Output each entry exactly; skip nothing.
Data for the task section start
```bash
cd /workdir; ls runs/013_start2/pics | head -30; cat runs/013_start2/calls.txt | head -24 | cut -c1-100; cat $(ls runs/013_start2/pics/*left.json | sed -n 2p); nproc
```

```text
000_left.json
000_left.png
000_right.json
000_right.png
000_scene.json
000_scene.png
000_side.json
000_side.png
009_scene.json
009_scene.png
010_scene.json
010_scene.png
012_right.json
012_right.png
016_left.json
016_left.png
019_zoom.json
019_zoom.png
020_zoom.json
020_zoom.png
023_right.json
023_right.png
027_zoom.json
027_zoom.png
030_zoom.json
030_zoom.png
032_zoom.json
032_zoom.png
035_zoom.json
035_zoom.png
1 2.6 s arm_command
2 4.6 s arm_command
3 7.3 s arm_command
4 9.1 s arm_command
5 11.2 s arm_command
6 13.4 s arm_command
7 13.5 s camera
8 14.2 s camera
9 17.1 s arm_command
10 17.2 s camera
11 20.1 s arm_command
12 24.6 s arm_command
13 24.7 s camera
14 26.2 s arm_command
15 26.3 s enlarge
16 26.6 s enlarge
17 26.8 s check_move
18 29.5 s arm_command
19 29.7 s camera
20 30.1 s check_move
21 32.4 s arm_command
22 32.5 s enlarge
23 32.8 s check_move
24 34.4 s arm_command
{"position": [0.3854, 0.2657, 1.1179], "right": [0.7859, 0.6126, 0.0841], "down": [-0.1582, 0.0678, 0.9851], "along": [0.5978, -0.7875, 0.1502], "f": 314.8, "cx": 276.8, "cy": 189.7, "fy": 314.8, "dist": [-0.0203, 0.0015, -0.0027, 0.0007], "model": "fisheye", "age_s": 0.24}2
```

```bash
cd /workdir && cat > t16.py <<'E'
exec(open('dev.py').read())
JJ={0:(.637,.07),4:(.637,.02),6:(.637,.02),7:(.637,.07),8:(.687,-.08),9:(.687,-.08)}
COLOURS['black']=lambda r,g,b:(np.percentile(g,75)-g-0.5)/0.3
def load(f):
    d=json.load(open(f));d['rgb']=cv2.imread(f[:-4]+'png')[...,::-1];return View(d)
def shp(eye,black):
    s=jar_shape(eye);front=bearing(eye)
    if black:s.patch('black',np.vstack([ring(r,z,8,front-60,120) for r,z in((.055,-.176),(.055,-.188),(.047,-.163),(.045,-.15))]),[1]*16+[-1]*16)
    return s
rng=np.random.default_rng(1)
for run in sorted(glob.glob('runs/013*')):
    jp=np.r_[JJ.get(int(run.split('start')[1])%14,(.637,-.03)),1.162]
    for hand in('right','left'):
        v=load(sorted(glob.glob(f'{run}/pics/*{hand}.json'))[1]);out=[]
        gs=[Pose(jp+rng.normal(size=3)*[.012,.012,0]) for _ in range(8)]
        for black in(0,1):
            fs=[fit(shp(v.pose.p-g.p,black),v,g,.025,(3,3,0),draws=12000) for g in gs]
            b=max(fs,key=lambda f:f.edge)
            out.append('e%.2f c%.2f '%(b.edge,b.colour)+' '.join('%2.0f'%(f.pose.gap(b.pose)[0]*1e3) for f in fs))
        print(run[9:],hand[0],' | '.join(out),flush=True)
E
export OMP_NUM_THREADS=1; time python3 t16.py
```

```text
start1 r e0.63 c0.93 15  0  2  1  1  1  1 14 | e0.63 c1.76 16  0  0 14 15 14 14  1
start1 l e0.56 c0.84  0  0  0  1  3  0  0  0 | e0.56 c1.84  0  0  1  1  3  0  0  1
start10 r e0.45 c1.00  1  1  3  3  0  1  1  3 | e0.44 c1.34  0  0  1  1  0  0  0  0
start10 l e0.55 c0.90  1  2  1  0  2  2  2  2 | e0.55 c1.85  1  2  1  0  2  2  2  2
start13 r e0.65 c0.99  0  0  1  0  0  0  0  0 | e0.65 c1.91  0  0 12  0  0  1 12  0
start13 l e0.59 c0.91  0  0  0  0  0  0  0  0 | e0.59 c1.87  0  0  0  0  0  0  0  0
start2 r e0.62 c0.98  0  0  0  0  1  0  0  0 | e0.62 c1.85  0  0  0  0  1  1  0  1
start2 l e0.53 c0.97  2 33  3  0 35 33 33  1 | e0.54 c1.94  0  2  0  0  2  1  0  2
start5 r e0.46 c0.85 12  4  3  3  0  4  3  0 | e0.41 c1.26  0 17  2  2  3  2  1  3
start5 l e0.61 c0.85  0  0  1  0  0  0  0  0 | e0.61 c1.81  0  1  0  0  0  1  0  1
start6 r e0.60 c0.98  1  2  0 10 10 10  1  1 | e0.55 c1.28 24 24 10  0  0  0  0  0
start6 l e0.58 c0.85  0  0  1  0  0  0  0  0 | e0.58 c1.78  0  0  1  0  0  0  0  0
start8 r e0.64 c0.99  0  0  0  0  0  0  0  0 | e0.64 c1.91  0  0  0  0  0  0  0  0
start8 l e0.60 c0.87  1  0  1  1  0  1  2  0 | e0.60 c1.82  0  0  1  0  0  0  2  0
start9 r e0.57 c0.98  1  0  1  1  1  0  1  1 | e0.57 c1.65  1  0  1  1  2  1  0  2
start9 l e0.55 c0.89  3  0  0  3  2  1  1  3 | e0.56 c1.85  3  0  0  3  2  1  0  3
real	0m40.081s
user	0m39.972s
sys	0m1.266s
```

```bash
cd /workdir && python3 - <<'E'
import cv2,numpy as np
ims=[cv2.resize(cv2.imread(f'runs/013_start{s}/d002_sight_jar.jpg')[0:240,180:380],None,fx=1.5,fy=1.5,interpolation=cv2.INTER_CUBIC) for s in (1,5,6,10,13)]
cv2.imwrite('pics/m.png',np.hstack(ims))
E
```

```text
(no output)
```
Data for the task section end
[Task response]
```bash
cd /workdir; ls runs/013_start2/pics | head -30; cat runs/013_start2/calls.txt | head -24 | cut -c1-100; cat $(ls runs/013_start2/pics/*left.json | sed -n 2p); nproc
```

```text
000_left.json
000_left.png
000_right.json
000_right.png
000_scene.json
000_scene.png
000_side.json
000_side.png
009_scene.json
009_scene.png
010_scene.json
010_scene.png
012_right.json
012_right.png
016_left.json
016_left.png
019_zoom.json
019_zoom.png
020_zoom.json
020_zoom.png
023_right.json
023_right.png
027_zoom.json
027_zoom.png
030_zoom.json
030_zoom.png
032_zoom.json
032_zoom.png
035_zoom.json
035_zoom.png
1 2.6 s arm_command
2 4.6 s arm_command
3 7.3 s arm_command
4 9.1 s arm_command
5 11.2 s arm_command
6 13.4 s arm_command
7 13.5 s camera
8 14.2 s camera
9 17.1 s arm_command
10 17.2 s camera
11 20.1 s arm_command
12 24.6 s arm_command
13 24.7 s camera
14 26.2 s arm_command
15 26.3 s enlarge
16 26.6 s enlarge
17 26.8 s check_move
18 29.5 s arm_command
19 29.7 s camera
20 30.1 s check_move
21 32.4 s arm_command
22 32.5 s enlarge
23 32.8 s check_move
24 34.4 s arm_command
{"position": [0.3854, 0.2657, 1.1179], "right": [0.7859, 0.6126, 0.0841], "down": [-0.1582, 0.0678, 0.9851], "along": [0.5978, -0.7875, 0.1502], "f": 314.8, "cx": 276.8, "cy": 189.7, "fy": 314.8, "dist": [-0.0203, 0.0015, -0.0027, 0.0007], "model": "fisheye", "age_s": 0.24}2
```

```bash
cd /workdir && cat > t16.py <<'E'
exec(open('dev.py').read())
JJ={0:(.637,.07),4:(.637,.02),6:(.637,.02),7:(.637,.07),8:(.687,-.08),9:(.687,-.08)}
COLOURS['black']=lambda r,g,b:(np.percentile(g,75)-g-0.5)/0.3
def load(f):
    d=json.load(open(f));d['rgb']=cv2.imread(f[:-4]+'png')[...,::-1];return View(d)
def shp(eye,black):
    s=jar_shape(eye);front=bearing(eye)
    if black:s.patch('black',np.vstack([ring(r,z,8,front-60,120) for r,z in((.055,-.176),(.055,-.188),(.047,-.163),(.045,-.15))]),[1]*16+[-1]*16)
    return s
rng=np.random.default_rng(1)
for run in sorted(glob.glob('runs/013*')):
    jp=np.r_[JJ.get(int(run.split('start')[1])%14,(.637,-.03)),1.162]
    for hand in('right','left'):
        v=load(sorted(glob.glob(f'{run}/pics/*{hand}.json'))[1]);out=[]
        gs=[Pose(jp+rng.normal(size=3)*[.012,.012,0]) for _ in range(8)]
        for black in(0,1):
            fs=[fit(shp(v.pose.p-g.p,black),v,g,.025,(3,3,0),draws=12000) for g in gs]
            b=max(fs,key=lambda f:f.edge)
            out.append('e%.2f c%.2f '%(b.edge,b.colour)+' '.join('%2.0f'%(f.pose.gap(b.pose)[0]*1e3) for f in fs))
        print(run[9:],hand[0],' | '.join(out),flush=True)
E
export OMP_NUM_THREADS=1; time python3 t16.py
```

```text
start1 r e0.63 c0.93 15  0  2  1  1  1  1 14 | e0.63 c1.76 16  0  0 14 15 14 14  1
start1 l e0.56 c0.84  0  0  0  1  3  0  0  0 | e0.56 c1.84  0  0  1  1  3  0  0  1
start10 r e0.45 c1.00  1  1  3  3  0  1  1  3 | e0.44 c1.34  0  0  1  1  0  0  0  0
start10 l e0.55 c0.90  1  2  1  0  2  2  2  2 | e0.55 c1.85  1  2  1  0  2  2  2  2
start13 r e0.65 c0.99  0  0  1  0  0  0  0  0 | e0.65 c1.91  0  0 12  0  0  1 12  0
start13 l e0.59 c0.91  0  0  0  0  0  0  0  0 | e0.59 c1.87  0  0  0  0  0  0  0  0
start2 r e0.62 c0.98  0  0  0  0  1  0  0  0 | e0.62 c1.85  0  0  0  0  1  1  0  1
start2 l e0.53 c0.97  2 33  3  0 35 33 33  1 | e0.54 c1.94  0  2  0  0  2  1  0  2
start5 r e0.46 c0.85 12  4  3  3  0  4  3  0 | e0.41 c1.26  0 17  2  2  3  2  1  3
start5 l e0.61 c0.85  0  0  1  0  0  0  0  0 | e0.61 c1.81  0  1  0  0  0  1  0  1
start6 r e0.60 c0.98  1  2  0 10 10 10  1  1 | e0.55 c1.28 24 24 10  0  0  0  0  0
start6 l e0.58 c0.85  0  0  1  0  0  0  0  0 | e0.58 c1.78  0  0  1  0  0  0  0  0
start8 r e0.64 c0.99  0  0  0  0  0  0  0  0 | e0.64 c1.91  0  0  0  0  0  0  0  0
start8 l e0.60 c0.87  1  0  1  1  0  1  2  0 | e0.60 c1.82  0  0  1  0  0  0  2  0
start9 r e0.57 c0.98  1  0  1  1  1  0  1  1 | e0.57 c1.65  1  0  1  1  2  1  0  2
start9 l e0.55 c0.89  3  0  0  3  2  1  1  3 | e0.56 c1.85  3  0  0  3  2  1  0  3
real	0m40.081s
user	0m39.972s
sys	0m1.266s
```

```bash
cd /workdir && python3 - <<'E'
import cv2,numpy as np
ims=[cv2.resize(cv2.imread(f'runs/013_start{s}/d002_sight_jar.jpg')[0:240,180:380],None,fx=1.5,fy=1.5,interpolation=cv2.INTER_CUBIC) for s in (1,5,6,10,13)]
cv2.imwrite('pics/m.png',np.hstack(ims))
E
```

```text
(no output)
```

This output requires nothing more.